Procurement organizations have been tapped in the past year to help Oil & Gas companies stay afloat, and that responsibility has been answered with big moves. Many effectively used all of the cards in their hand - supplier price reductions, tighter procurement policies, capital projects pushed out, head count reductions, off-shoring of transactional roles, and eliminated IT project budgets. It's time to draw some new cards.
- The headline in 2017 will be partnering with the design and engineering teams in the business to drive price efficiencies and reduce complexity of future projects. The biggest gains here will be seen by immature procurement organizations - as teams increase their capabilities through software projects, skills building and internal collaboration. The gains will be much larger for those teams that have held back on investing in these areas. Mature organizations will find it harder to achieve significant wins with these techniques.

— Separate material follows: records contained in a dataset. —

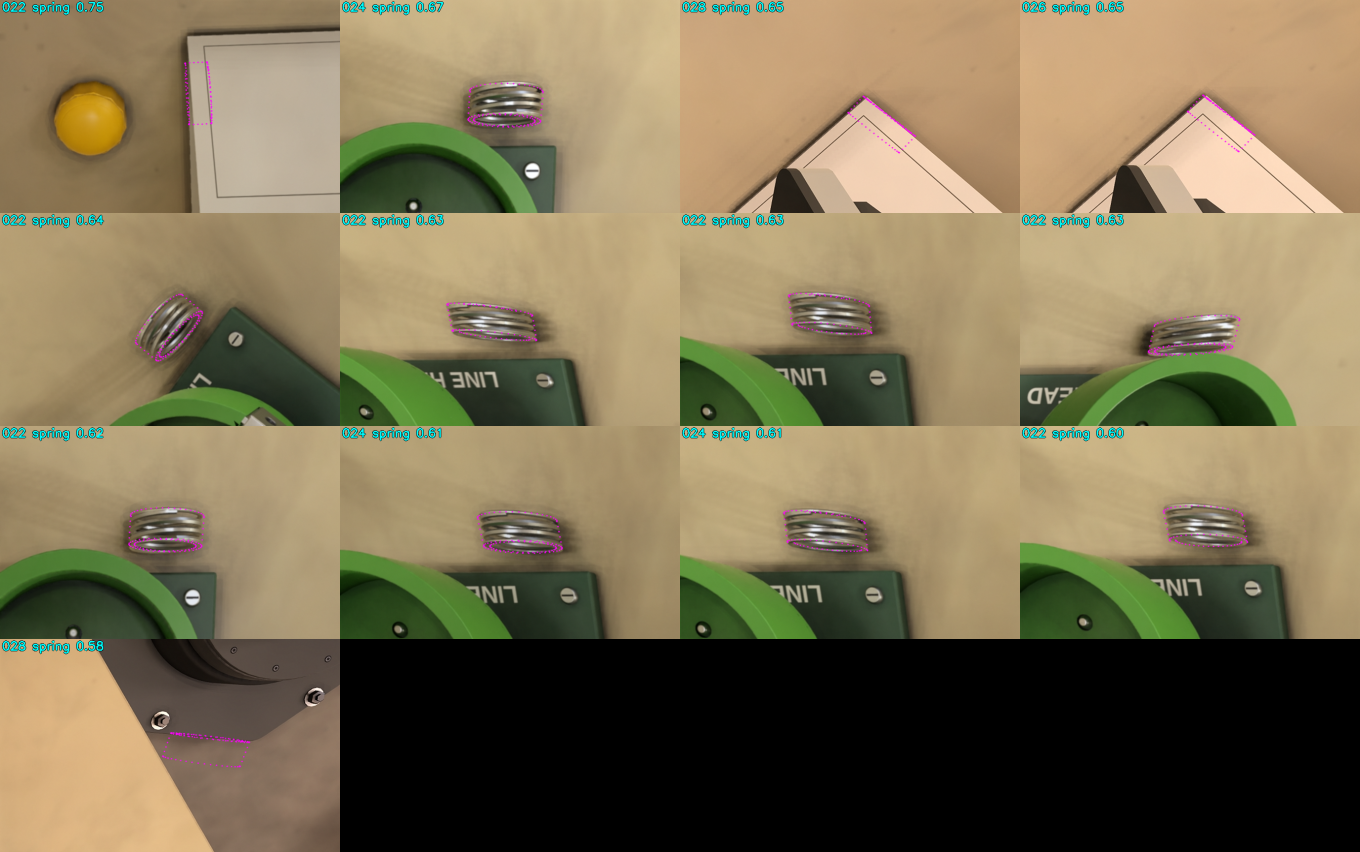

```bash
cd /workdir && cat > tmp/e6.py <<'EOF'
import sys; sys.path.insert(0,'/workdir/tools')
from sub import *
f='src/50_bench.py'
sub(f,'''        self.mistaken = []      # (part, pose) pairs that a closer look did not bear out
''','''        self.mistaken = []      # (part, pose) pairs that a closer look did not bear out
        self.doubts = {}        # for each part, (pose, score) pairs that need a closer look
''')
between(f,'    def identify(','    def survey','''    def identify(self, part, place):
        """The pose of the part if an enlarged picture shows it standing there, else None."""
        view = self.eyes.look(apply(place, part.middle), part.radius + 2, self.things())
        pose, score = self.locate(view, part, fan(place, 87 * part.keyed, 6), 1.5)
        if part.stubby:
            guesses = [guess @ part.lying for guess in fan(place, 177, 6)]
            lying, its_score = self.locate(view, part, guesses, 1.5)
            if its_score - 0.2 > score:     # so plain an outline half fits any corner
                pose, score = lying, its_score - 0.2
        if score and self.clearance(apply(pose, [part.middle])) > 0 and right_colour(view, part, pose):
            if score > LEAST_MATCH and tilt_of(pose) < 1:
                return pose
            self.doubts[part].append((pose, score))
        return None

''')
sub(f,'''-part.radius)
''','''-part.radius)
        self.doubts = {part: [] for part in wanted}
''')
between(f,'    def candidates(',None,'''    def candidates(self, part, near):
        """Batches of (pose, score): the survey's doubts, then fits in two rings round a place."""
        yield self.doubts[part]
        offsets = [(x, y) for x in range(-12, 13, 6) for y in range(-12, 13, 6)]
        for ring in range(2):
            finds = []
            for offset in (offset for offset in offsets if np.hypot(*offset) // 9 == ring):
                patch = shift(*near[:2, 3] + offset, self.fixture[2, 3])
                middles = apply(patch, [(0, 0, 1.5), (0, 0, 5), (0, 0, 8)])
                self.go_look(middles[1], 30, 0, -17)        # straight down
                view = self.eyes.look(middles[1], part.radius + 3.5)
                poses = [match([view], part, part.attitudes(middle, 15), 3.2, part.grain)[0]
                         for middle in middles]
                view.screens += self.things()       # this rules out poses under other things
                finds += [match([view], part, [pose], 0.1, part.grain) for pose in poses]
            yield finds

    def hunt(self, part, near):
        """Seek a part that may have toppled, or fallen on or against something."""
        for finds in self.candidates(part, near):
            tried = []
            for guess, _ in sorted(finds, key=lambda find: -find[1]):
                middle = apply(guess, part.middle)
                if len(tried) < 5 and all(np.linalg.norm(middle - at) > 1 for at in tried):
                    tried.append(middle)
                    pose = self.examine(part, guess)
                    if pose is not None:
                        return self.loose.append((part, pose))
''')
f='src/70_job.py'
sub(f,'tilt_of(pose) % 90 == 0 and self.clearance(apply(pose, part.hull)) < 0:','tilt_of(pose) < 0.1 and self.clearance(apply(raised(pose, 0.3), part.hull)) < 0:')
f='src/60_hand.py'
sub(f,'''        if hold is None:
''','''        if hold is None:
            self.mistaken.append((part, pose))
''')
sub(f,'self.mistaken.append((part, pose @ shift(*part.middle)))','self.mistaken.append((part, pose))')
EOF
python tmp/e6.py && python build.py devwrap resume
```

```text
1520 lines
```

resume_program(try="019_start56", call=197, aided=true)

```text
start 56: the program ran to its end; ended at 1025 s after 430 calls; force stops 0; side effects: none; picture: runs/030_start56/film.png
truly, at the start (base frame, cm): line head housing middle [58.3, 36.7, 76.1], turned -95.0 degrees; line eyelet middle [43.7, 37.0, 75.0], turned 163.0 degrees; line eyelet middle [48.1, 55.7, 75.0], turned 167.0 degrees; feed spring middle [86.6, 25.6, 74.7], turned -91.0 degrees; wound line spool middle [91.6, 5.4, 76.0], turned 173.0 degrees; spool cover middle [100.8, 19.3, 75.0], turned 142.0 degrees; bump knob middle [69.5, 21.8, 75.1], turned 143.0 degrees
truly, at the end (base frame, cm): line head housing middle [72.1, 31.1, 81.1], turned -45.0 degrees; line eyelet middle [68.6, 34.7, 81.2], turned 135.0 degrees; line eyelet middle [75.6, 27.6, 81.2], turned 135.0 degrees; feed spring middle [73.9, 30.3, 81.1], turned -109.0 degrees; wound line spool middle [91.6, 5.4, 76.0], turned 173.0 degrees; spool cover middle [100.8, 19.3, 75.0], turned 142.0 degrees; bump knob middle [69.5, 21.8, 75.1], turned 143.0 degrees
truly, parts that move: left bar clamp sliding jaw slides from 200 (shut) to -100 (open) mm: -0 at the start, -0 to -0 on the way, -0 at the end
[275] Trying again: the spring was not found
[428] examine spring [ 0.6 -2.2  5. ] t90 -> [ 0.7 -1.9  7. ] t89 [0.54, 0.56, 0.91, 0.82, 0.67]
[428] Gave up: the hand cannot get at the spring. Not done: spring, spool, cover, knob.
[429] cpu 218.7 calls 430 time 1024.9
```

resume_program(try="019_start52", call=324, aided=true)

- Another card to be drawn will be process transformation. Some IT budgets will still be in limbo for the first half of the year, leaving procurement teams to focus on functional projects. This is a great time to evaluate your operational processes to ensure you are being as efficient as possible. Auctions were a huge part of 2016, and will be important in 2017 as well. Negotiating contracts with P2P systems in mind will be a huge win for Sourcing teams. If procurement is able to create contracts that are ready to be operationalized, they will be able to claim compliance in their catalog tools and drive real value.
- Major software players have begun to make investments in Direct Materials purchasing, easing integration between EAM systems and their P2P tools. Plant Maintenance, MRO, Inventory and VMI workflows are being integrated directly into P2P tools to enable the efficiencies of document automation and supplier networks. The focus in the past decade has really been on the Indirect space, and the software majors are now turning their attention to Directs, and we should begin to see procurement automation within the plant.
- New players are plugging holes in the classic procurement software model. “Engagement Layers” will be the rage in 2017. Procurement teams are looking to move past the metric of savings from category management and sourcing activity and are starting to engage directly with their customers in the business as well as with vendors. This space is ripe for disruption as procurement moves away from being a shared service to a trusted business partner delivering deeper value through demand planning and vendor management. Expect to see advancements in Collaboration, Automation and Integration.
- Mergers in the industry will invariably pit procurement teams against each other as executives look to trim costs out of the organization. Smart CPOs will make bold moves to set themselves apart from the competition.
If you have to pick a project for next year, it will be investing in software that enables collaboration with your direct purchasing team to drive efficiencies and savings in the design aspects of their projects. The best path to becoming the trusted business partner that we have all talked about will be to create opportunities for engagement. By working your way up the ladder and getting ahead of demand, procurement will finally have the opportunity to become proactive.